Now I'm lying in bed thinking about it.
'If everything goes well, I'll try to change his mentality...' This current mentality of his is dangerous for my freedom, but at least I know he's much less dangerous than Himari.
Since Himari suspected me practically from the beginning and was already ready to eliminate me, and from her words, I think in the end Himari committed suicide.
I can't sleep, I feel restless, lately I've been restless at night, because I'm afraid that Alehandro will come in here and kill me, I also have nightmares about Himari, so I spend hours staring at the ceiling.
But I think this is common, it's impossible not to be afraid or not to have nightmares in my situation.
"I think I won't be able to sleep...maybe it's a good idea for me to go for a walk," I get up and go to the door, when I open it, Alehandro falls on top of me, apparently, from the position, he was about to knock on the door.
"A-ALEHANDRO?" He's covered in blood, and I see blood dripping from his sword.
"S-Sorry to show you this scene...a-assassins after me...my brother..." He faints while I carry him into my room and lock the door.
My hands are trembling as the sight of the blood scares me.
But I have to help Alehandro, I notice he has a cut wound on Alehandro's abdomen, in a hurry I pull him to my bed while looking for some fabric to stop the bleeding.
In the nervousness, I only tear a fragile piece of my dress and continue until I have a large piece of fabric, my blood-stained hands tremble to the point that holding the fabric is difficult.
I start pressing the fabric on the wound to stop the bleeding, I'm desperate and afraid.
"Alehandro, please don't die, I need you, I can't live without you," Without him, I can't acquire the possibility of breaking my curse and I may end up dead.
...
...
...
"Alehandro, please don't die, I need you, I can't live without you," I hear Miss Shizune say this, in a way it makes my heart race and puts a smile on my face.
'She likes me...'
Miss Shizune seems desperate to stop my bleeding.
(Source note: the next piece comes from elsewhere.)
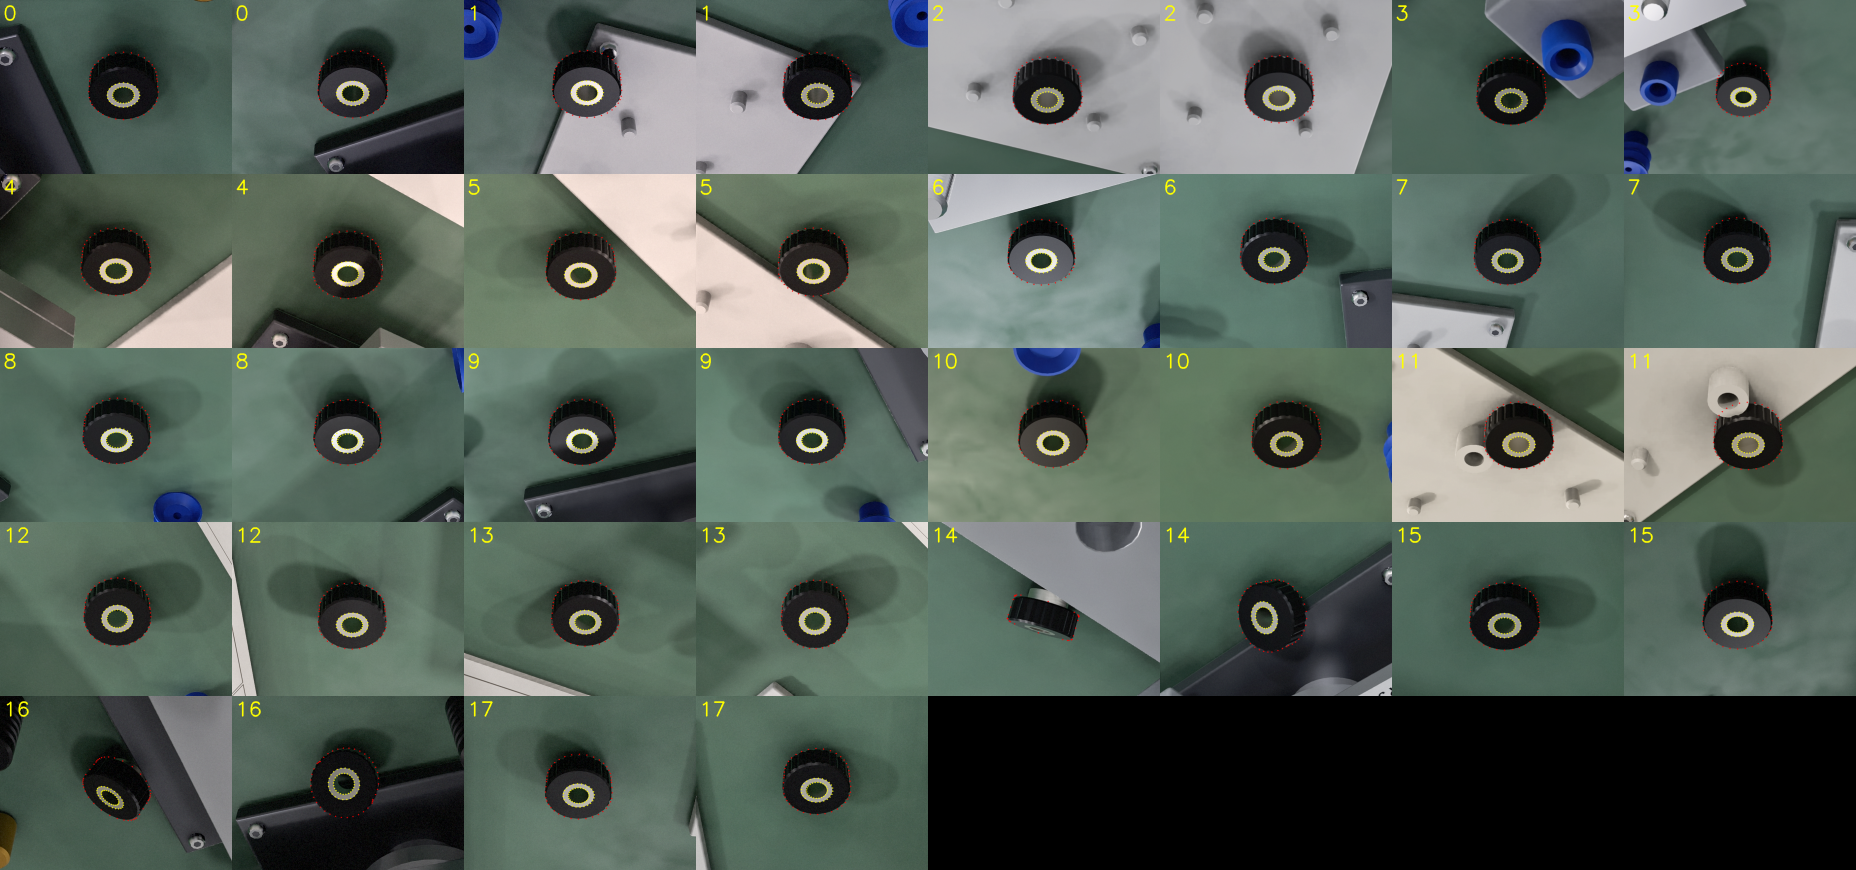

This has gone beyond all limits for me, my brother tried to kill me directly.
'That bastard, I'll kill him.' I've never wanted to kill someone before who wasn't a heretic or a witch, but my brother deserves death.
Lately, the assassins have been increasing, I've done everything to make sure Miss Shizune doesn't notice, and I was truly hurt when she said my protection was unhealthy.
But seeing her crying and desperate, saying she needs me, makes me feel encouraged to have been stabbed.
After all, if it weren't for that, I would never have seen this side of Miss Shizune.
"Miss Shizune, don't cry...I-I won't die..." I say after fully opening my eyes, I momentarily passed out, but as a Templar, I am resilient and persistent.
"The wound is not that serious...I'll survive," Fortunately, it wasn't too deep.
"Miss Shizune...thank you for helping," Even if it's not serious, if I had passed out without receiving care to stop the bleeding, I would have died, although the bandage is very poorly done, it still helped.
"Miss Shizune, could you go get guards to clean up the mess?" I ask her.
"N-No, I can't leave you alone,"
'I need Miss Shizune to alert other Templars or another attack may occur'
"Miss Shizune...you bandaged it very poorly, if you don't get help, I'll die," The look of shock on her face is kind of funny, she quickly runs off to get help.
"She loves me...hahaha someone who loves me like this...I think I've never found someone like this before...I need you too, Miss Shizune..." I murmur as I begin to fix the poorly made bandages.